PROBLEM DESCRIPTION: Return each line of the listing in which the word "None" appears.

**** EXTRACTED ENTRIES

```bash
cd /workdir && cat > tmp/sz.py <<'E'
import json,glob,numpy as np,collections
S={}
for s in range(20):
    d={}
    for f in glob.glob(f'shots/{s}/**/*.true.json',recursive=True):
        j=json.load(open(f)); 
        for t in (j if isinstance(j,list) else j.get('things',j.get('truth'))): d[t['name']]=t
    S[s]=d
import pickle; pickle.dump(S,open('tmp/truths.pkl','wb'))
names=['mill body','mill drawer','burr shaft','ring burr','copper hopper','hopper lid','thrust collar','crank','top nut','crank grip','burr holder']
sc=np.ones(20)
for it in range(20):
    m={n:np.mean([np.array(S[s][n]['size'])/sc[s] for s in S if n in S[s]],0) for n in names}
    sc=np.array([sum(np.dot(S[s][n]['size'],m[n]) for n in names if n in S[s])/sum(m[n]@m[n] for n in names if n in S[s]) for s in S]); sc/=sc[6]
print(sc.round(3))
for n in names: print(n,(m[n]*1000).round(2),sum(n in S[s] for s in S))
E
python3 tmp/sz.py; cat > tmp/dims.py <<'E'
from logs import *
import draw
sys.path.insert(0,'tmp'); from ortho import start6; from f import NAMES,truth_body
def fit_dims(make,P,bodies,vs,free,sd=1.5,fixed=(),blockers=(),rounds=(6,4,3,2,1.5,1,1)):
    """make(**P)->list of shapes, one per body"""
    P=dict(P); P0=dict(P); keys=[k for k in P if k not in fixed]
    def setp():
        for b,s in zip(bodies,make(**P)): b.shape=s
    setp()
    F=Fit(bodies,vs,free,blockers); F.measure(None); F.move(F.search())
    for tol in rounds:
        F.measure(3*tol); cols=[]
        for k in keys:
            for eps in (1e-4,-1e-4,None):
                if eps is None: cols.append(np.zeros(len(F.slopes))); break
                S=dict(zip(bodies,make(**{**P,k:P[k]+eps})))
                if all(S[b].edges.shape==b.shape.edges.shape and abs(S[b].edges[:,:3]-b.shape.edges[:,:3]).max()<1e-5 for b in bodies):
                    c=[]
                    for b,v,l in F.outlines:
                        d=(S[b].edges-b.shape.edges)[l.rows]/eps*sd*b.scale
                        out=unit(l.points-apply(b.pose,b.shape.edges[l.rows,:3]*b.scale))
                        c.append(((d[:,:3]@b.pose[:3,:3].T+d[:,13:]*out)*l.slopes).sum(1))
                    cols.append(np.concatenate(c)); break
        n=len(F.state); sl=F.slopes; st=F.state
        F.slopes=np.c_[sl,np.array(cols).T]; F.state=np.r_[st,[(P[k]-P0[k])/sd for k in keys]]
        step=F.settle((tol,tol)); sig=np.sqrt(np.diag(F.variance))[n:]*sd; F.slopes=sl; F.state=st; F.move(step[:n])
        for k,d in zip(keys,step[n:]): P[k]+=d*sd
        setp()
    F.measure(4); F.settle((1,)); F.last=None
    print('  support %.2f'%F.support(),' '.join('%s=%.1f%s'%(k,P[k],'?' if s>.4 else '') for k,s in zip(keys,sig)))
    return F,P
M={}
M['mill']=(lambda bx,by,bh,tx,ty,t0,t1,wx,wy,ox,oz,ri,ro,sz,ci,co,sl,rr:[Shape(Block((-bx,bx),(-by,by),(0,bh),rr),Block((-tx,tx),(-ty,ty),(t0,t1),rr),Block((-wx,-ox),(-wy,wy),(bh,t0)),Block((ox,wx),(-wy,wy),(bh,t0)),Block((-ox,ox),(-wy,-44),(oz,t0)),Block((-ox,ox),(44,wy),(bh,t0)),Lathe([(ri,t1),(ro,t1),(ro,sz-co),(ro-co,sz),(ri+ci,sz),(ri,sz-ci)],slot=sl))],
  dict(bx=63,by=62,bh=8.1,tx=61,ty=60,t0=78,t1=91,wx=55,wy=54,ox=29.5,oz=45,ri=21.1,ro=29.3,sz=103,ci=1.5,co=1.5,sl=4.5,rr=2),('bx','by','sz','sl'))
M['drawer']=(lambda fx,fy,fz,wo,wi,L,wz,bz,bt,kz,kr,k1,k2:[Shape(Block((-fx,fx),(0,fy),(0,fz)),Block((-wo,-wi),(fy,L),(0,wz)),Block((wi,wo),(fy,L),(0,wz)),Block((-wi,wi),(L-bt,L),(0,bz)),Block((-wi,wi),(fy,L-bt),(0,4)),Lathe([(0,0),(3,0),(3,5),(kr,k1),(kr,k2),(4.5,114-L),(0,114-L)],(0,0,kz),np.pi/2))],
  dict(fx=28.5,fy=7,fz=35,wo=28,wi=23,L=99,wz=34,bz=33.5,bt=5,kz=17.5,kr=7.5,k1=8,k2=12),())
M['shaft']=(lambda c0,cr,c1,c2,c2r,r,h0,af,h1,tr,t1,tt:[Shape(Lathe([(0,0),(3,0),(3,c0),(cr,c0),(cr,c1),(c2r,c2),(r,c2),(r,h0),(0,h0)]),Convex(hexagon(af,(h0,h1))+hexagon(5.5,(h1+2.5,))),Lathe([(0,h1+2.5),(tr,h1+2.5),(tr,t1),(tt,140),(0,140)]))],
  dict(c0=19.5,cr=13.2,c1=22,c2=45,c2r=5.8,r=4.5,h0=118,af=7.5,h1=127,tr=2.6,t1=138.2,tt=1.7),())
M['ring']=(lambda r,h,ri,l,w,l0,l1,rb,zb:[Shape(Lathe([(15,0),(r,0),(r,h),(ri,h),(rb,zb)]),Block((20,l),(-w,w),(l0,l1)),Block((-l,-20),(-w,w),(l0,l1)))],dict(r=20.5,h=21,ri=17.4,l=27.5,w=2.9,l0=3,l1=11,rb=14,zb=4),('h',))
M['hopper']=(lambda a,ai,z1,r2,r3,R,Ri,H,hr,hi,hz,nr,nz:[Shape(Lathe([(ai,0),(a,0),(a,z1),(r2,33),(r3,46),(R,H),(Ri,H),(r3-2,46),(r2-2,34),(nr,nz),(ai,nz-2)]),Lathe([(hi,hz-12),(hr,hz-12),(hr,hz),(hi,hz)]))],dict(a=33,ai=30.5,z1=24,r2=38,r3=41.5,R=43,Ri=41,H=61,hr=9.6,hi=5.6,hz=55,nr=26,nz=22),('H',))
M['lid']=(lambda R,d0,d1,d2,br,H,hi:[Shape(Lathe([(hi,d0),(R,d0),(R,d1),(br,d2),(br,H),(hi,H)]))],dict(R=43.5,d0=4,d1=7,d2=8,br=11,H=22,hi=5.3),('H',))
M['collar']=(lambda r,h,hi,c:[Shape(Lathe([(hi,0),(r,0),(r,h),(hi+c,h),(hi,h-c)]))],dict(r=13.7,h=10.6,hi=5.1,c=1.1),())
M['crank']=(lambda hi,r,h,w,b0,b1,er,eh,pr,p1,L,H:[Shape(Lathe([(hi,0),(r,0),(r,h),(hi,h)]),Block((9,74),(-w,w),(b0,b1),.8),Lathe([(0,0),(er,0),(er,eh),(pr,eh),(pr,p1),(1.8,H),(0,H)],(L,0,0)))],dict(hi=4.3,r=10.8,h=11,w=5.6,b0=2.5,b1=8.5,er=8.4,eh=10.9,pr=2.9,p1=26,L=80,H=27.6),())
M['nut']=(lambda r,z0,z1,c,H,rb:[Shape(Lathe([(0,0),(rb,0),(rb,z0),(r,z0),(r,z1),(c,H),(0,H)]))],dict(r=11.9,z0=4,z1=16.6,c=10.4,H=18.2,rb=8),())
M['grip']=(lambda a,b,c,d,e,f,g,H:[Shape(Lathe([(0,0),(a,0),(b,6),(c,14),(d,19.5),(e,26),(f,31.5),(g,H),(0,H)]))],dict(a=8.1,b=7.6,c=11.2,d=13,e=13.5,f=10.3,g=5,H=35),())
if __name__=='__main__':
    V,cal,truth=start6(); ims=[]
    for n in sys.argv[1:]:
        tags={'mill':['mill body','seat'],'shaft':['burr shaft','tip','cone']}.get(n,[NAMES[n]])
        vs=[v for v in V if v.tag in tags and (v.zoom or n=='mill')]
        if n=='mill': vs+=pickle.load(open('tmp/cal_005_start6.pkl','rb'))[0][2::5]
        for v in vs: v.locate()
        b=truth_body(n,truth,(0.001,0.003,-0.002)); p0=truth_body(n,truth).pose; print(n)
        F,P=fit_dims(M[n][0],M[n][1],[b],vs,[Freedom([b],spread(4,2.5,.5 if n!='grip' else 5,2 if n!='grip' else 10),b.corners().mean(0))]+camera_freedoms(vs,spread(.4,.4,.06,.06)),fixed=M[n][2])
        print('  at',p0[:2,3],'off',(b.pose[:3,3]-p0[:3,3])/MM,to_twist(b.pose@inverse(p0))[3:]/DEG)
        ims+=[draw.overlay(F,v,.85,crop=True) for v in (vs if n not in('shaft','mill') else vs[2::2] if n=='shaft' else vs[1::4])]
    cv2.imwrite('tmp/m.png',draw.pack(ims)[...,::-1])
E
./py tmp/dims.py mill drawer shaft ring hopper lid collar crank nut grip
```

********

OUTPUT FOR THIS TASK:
    F=Fit(bodies,vs,free,blockers); F.measure(None); F.move(F.search())
            for eps in (1e-4,-1e-4,None):
                if eps is None: cols.append(np.zeros(len(F.slopes))); break
    F.measure(4); F.settle((1,)); F.last=None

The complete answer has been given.